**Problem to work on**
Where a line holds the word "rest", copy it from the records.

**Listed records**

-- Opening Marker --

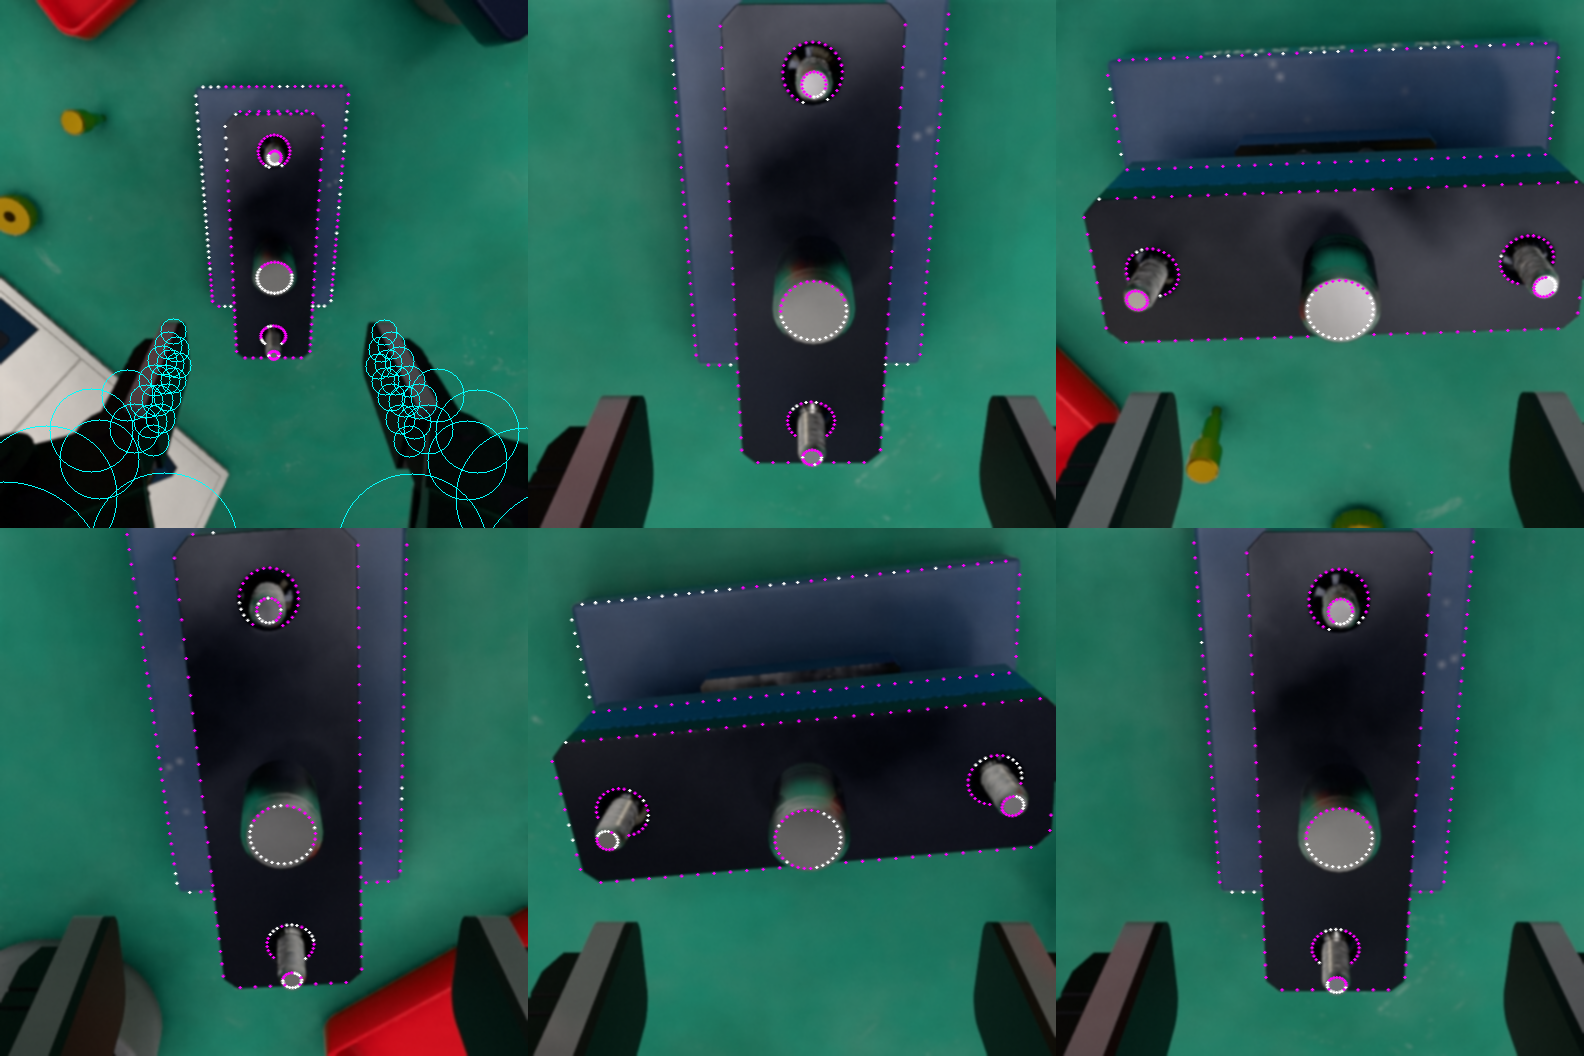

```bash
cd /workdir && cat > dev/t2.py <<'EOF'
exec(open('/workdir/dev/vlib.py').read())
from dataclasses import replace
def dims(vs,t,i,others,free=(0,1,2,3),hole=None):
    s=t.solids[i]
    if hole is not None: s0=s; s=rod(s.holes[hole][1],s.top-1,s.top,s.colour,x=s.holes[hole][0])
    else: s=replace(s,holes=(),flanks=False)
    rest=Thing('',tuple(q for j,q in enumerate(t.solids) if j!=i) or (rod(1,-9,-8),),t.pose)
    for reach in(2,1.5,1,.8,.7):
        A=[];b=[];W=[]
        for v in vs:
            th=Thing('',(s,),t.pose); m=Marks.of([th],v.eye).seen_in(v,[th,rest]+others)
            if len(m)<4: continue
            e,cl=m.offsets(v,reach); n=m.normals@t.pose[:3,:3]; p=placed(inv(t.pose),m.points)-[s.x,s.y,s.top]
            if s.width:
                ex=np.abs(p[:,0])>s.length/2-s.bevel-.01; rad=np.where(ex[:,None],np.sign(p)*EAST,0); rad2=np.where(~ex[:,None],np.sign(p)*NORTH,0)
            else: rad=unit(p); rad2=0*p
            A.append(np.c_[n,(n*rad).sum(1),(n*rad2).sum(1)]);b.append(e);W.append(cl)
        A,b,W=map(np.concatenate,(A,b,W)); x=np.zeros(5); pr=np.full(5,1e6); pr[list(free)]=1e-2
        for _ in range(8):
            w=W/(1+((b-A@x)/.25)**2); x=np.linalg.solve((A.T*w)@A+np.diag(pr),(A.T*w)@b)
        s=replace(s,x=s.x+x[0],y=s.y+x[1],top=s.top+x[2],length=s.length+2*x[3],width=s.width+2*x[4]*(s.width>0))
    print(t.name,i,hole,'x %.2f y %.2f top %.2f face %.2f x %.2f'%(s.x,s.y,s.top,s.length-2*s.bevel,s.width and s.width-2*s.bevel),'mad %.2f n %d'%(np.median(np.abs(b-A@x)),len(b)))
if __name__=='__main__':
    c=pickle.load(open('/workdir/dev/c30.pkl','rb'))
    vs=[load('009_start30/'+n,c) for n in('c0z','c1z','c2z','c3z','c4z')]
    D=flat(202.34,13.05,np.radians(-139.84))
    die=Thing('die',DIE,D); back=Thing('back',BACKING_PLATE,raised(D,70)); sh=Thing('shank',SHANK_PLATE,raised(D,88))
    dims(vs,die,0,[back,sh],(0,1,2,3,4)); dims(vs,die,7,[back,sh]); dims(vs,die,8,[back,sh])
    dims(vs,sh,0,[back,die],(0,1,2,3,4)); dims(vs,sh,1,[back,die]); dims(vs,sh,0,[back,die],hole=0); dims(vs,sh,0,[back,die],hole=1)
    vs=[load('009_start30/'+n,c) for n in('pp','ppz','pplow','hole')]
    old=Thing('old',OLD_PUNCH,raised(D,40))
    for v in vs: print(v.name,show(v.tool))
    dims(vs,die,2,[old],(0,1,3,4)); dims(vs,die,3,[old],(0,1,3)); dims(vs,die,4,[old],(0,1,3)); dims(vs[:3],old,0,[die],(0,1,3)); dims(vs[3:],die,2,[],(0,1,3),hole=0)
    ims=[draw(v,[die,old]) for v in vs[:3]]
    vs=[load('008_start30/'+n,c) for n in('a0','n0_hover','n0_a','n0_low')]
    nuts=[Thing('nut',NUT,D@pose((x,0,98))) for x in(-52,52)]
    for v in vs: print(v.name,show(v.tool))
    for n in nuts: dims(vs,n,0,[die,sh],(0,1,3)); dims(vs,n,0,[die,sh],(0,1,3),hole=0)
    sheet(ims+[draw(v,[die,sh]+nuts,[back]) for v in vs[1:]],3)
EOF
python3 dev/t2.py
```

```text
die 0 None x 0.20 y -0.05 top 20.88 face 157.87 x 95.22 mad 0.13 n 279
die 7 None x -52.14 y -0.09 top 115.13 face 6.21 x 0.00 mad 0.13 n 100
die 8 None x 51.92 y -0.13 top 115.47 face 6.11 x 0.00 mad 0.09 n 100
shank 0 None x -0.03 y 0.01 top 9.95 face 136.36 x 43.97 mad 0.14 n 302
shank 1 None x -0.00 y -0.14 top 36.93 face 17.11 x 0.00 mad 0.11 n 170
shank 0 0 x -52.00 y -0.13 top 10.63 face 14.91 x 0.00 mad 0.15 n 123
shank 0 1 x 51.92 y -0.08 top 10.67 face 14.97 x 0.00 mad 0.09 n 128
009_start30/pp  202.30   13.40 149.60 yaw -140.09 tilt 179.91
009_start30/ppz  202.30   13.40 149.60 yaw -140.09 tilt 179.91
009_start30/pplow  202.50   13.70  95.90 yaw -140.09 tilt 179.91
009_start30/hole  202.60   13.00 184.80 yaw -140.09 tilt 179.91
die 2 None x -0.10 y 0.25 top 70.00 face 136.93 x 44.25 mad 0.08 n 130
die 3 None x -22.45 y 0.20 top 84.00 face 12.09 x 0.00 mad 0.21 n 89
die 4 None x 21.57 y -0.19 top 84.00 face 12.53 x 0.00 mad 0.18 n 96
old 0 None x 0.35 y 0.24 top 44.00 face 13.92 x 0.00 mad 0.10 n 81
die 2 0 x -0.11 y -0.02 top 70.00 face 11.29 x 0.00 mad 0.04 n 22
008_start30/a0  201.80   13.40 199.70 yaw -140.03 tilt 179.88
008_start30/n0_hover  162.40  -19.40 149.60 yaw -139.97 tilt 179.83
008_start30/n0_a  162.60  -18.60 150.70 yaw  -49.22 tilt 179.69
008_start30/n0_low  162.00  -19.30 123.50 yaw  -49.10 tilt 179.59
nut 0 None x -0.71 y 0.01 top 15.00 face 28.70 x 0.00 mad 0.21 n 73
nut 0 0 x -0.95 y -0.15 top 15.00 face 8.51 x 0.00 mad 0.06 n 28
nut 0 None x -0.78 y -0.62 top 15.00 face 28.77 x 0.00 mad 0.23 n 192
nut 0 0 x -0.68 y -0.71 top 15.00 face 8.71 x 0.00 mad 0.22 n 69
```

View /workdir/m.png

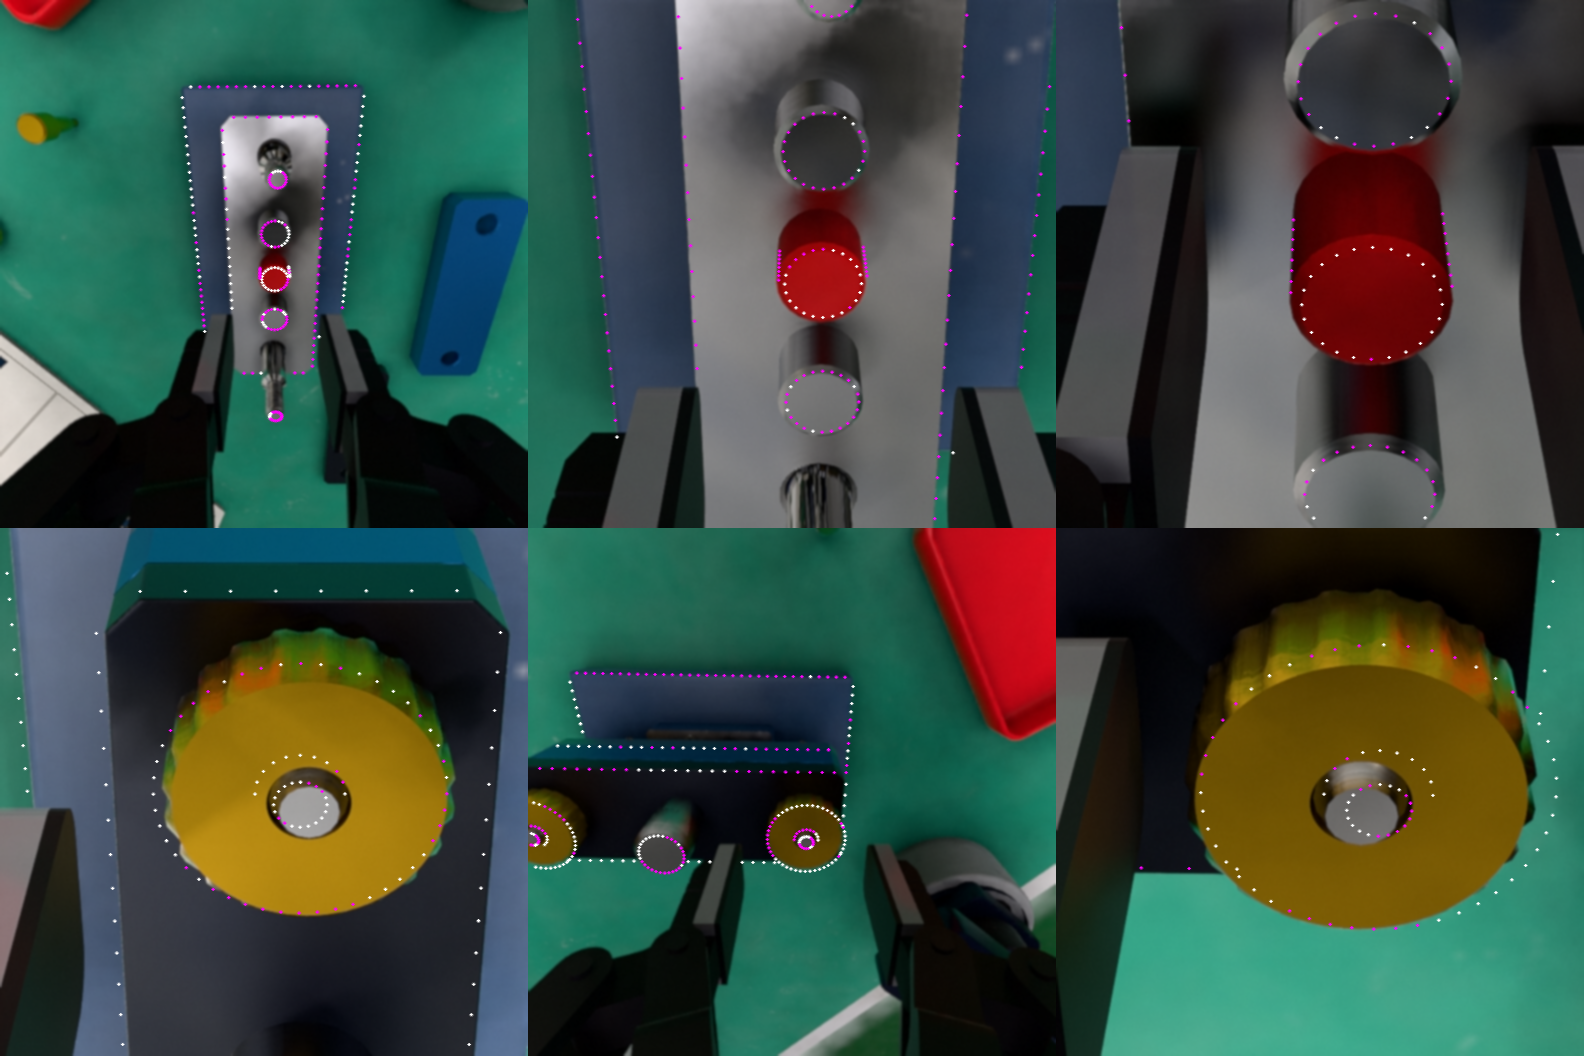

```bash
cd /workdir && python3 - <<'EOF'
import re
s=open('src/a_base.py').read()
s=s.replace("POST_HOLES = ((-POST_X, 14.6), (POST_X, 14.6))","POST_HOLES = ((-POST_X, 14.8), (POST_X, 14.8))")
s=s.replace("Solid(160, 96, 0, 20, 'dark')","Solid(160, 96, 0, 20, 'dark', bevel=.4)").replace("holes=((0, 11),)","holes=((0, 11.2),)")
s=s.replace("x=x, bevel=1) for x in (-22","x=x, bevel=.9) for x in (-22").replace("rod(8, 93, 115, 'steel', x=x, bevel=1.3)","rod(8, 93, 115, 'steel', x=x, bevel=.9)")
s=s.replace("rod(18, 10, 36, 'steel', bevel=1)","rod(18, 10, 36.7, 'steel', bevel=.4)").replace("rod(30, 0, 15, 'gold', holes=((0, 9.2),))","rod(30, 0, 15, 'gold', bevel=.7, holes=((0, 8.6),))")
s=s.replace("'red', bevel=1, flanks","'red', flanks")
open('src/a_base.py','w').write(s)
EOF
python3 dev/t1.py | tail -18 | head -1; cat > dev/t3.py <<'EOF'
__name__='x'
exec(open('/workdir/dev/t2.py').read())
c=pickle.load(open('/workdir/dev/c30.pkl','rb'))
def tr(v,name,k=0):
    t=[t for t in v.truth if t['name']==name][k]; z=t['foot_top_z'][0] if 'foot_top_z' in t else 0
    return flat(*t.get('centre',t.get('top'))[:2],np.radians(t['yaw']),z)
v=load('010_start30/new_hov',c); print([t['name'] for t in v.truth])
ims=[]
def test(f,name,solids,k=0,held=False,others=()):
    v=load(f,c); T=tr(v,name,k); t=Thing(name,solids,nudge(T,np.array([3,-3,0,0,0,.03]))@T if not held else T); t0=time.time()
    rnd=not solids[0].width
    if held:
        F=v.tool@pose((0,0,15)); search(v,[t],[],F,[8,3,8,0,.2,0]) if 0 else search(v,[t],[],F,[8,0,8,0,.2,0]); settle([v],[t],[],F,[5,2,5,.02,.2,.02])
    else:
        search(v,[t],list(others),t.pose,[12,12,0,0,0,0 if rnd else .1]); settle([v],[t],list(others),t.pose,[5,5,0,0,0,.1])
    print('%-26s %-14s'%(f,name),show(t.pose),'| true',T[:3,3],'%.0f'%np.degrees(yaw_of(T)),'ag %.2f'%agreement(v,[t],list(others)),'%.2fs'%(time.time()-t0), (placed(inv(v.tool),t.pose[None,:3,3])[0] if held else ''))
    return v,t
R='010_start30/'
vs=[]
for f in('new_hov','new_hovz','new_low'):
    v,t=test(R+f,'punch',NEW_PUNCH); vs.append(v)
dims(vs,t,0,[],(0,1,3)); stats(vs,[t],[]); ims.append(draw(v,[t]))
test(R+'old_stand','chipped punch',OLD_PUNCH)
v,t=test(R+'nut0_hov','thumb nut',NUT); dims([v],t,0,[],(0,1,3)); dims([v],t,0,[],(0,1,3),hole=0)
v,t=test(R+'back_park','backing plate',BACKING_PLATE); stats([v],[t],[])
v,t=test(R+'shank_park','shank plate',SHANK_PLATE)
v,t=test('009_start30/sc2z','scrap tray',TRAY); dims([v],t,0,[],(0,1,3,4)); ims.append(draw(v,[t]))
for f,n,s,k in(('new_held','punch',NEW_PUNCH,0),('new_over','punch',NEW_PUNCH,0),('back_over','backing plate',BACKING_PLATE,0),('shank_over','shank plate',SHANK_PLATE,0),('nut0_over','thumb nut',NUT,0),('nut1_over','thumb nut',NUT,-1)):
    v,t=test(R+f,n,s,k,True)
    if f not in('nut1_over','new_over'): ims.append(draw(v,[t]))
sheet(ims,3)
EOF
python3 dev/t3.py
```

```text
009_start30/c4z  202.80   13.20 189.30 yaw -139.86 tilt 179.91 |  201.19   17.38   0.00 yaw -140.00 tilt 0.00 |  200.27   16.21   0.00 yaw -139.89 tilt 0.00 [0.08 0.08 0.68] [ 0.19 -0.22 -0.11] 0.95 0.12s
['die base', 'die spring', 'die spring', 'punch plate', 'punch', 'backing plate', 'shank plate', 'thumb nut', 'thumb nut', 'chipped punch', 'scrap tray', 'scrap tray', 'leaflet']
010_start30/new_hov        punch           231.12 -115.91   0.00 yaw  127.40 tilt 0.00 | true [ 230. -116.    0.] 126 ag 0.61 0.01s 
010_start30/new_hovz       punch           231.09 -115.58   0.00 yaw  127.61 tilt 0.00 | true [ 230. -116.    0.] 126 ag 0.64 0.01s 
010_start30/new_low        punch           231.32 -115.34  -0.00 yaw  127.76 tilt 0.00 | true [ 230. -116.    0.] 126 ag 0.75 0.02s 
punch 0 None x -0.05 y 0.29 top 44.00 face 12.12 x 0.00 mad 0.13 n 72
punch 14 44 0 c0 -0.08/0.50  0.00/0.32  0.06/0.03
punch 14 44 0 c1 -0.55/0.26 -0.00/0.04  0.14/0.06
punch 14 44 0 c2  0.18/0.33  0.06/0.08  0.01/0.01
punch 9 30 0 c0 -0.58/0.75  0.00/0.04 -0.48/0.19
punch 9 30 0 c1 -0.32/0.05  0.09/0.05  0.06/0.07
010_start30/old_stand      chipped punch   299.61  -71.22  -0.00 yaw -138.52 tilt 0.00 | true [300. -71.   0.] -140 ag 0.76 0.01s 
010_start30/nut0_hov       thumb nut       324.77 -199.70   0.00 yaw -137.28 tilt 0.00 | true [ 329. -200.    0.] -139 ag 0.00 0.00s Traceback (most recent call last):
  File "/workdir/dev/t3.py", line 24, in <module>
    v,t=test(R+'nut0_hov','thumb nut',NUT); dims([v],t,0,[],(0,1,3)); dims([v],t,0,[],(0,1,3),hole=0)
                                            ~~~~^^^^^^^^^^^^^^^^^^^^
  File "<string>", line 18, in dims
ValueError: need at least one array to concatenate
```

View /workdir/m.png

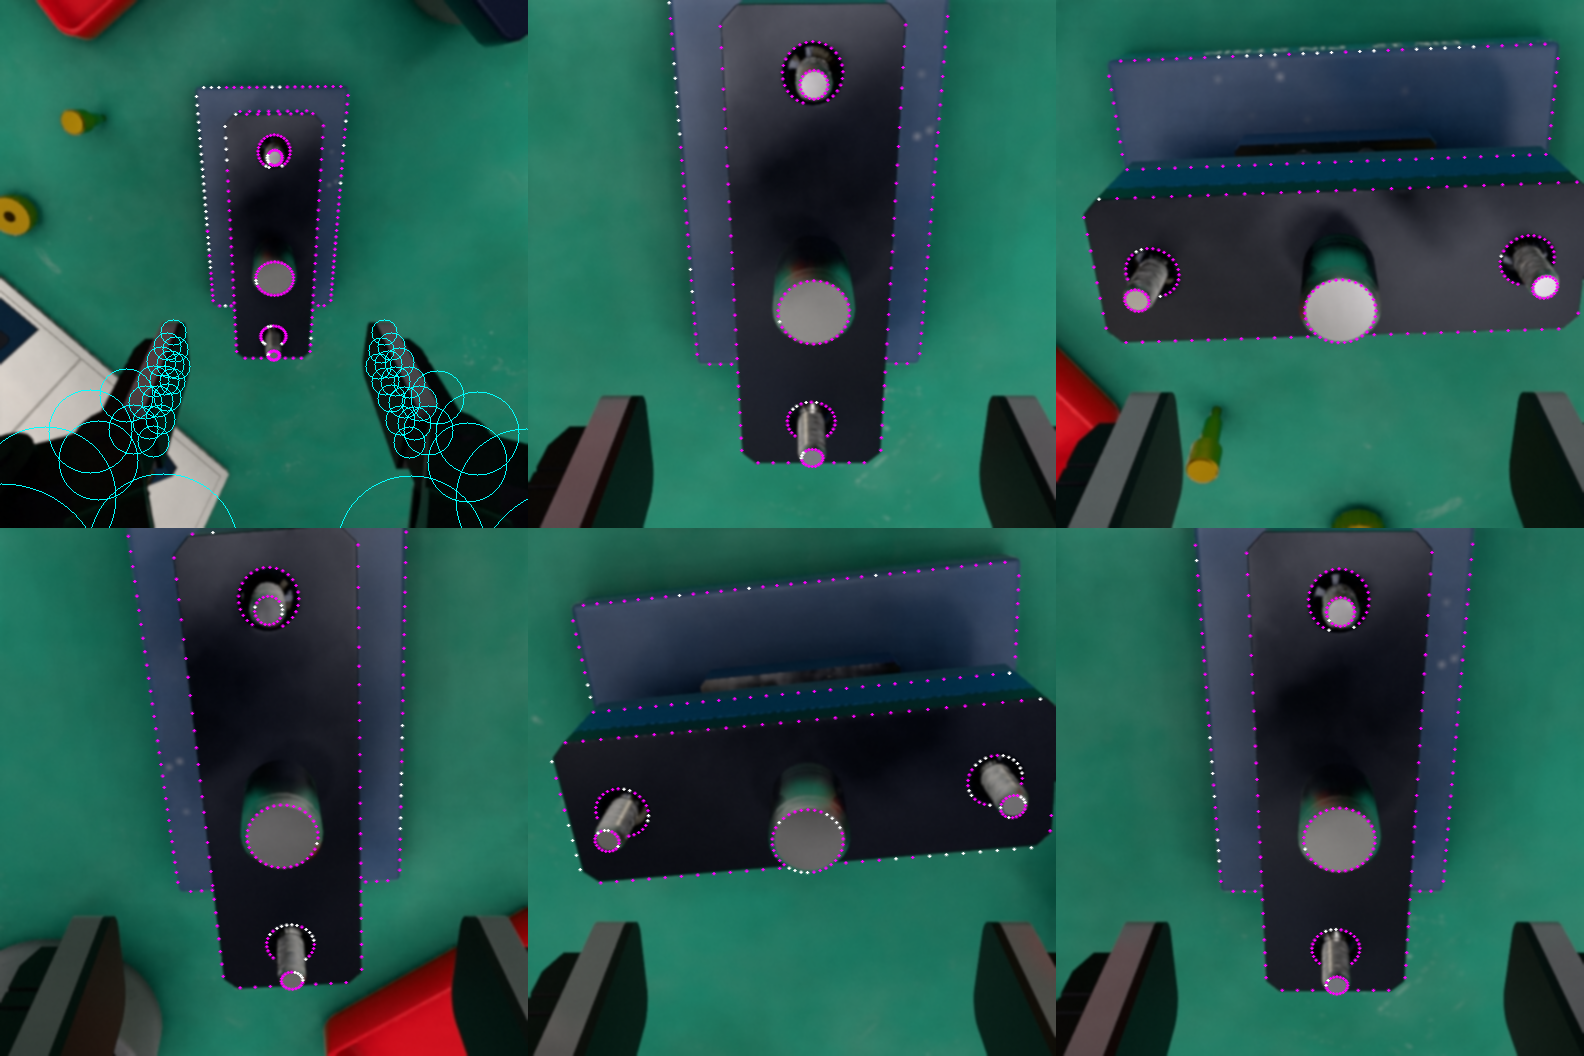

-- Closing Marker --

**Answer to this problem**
    rest=Thing('',tuple(q for j,q in enumerate(t.solids) if j!=i) or (rod(1,-9,-8),),t.pose)
            th=Thing('',(s,),t.pose); m=Marks.of([th],v.eye).seen_in(v,[th,rest]+others)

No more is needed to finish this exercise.